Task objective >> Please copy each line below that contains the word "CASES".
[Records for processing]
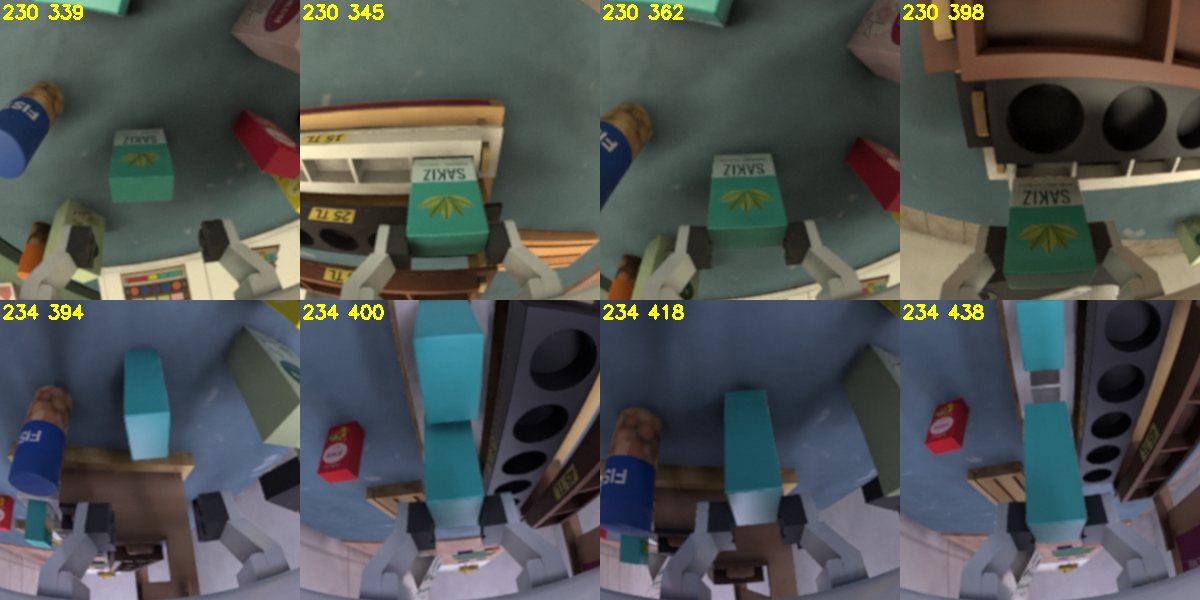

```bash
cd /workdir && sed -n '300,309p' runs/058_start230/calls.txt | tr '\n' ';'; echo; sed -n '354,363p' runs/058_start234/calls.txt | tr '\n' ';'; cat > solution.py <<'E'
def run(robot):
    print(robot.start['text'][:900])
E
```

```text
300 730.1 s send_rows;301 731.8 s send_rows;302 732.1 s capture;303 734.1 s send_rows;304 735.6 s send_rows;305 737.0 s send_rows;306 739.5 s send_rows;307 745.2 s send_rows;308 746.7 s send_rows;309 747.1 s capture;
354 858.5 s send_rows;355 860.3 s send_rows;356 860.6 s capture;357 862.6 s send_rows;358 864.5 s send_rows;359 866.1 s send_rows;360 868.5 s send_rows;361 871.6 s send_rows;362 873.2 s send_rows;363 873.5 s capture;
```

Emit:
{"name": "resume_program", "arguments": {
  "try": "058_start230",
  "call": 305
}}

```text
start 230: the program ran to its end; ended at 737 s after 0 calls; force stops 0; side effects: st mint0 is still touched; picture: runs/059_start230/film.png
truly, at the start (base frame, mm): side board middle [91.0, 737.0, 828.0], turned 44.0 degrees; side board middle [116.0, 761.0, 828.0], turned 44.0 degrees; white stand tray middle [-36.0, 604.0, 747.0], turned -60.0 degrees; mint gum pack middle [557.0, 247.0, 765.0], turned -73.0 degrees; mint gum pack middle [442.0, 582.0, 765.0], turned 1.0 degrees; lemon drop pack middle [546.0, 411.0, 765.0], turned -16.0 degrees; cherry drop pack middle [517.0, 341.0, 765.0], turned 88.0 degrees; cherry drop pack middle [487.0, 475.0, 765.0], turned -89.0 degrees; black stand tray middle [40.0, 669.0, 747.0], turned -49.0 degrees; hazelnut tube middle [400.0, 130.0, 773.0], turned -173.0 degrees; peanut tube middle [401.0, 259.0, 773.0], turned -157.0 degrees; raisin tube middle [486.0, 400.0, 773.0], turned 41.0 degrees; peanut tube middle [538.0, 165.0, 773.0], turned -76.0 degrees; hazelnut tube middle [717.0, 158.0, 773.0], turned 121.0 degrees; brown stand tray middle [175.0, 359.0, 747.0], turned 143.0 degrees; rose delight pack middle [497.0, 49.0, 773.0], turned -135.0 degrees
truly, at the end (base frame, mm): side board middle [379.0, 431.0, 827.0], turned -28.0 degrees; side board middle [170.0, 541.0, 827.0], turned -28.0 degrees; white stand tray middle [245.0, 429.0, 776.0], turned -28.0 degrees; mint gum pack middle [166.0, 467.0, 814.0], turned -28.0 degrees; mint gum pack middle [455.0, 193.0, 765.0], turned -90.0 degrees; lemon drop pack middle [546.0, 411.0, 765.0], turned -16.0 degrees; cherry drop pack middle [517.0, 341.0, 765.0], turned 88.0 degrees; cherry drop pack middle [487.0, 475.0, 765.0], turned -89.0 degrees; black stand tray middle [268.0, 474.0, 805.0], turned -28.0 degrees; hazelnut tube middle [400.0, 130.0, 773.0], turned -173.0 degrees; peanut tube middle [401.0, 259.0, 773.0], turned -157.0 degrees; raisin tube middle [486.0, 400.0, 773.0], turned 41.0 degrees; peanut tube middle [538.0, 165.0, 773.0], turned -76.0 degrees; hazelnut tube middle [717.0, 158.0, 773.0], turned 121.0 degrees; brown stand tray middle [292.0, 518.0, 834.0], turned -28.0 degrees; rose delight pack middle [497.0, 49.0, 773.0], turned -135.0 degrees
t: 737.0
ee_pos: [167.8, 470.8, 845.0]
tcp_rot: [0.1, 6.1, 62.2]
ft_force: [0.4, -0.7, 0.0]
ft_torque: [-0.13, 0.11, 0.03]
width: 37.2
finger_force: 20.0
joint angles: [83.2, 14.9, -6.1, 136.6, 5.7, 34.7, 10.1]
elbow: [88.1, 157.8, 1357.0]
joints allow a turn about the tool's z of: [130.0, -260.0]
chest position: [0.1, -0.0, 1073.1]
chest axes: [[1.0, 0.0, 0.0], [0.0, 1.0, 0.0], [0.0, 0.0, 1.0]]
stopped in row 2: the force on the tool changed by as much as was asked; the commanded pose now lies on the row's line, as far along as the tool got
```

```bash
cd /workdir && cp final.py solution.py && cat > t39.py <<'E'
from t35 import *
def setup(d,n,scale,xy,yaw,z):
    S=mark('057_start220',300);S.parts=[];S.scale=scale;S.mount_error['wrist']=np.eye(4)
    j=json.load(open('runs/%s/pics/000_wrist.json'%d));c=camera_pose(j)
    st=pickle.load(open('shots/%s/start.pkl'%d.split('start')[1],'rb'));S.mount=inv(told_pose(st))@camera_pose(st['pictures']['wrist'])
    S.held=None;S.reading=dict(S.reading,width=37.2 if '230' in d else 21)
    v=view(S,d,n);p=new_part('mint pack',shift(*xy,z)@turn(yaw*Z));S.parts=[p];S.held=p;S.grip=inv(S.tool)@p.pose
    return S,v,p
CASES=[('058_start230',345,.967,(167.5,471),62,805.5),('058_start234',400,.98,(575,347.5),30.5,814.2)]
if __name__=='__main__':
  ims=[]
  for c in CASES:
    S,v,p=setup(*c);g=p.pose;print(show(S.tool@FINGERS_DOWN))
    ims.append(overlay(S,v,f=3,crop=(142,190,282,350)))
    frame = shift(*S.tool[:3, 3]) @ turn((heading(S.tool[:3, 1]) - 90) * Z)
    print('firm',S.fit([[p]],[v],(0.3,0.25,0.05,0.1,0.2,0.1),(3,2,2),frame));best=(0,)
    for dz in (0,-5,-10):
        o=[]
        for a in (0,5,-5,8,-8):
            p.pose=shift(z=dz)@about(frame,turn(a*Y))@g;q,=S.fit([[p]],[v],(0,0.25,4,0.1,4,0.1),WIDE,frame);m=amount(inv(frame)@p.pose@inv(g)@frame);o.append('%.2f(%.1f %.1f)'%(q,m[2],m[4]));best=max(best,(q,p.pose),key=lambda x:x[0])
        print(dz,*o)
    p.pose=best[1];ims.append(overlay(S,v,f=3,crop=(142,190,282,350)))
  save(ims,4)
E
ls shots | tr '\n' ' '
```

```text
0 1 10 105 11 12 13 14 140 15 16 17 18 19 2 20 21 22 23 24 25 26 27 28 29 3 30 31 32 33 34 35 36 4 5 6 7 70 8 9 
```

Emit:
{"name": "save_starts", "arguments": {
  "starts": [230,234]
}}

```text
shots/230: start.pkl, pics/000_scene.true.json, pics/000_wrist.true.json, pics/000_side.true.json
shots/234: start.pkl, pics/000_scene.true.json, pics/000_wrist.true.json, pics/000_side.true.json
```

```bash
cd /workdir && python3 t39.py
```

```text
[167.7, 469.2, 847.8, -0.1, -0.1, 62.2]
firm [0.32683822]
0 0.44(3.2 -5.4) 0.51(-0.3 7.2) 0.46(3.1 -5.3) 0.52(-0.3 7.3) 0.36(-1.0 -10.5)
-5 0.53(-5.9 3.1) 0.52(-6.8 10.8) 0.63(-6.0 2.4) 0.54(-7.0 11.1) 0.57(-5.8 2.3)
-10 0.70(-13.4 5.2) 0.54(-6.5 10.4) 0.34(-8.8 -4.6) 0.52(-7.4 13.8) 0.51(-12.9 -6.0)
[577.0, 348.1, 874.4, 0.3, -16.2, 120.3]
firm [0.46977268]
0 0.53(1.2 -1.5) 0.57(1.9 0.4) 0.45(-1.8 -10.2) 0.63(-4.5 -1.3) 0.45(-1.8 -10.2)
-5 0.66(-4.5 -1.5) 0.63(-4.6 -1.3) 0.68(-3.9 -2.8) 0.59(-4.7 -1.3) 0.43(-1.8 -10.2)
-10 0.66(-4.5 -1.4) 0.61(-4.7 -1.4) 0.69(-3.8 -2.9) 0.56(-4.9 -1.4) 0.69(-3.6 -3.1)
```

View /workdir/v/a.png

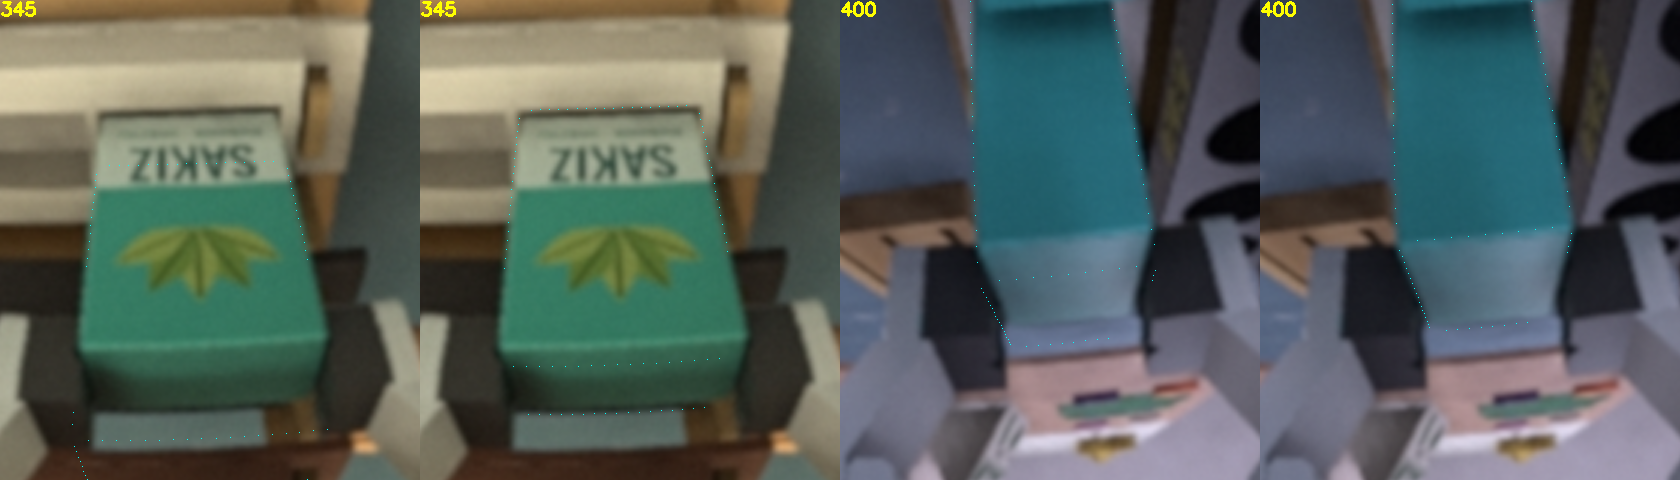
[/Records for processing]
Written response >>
CASES=[('058_start230',345,.967,(167.5,471),62,805.5),('058_start234',400,.98,(575,347.5),30.5,814.2)]
  for c in CASES:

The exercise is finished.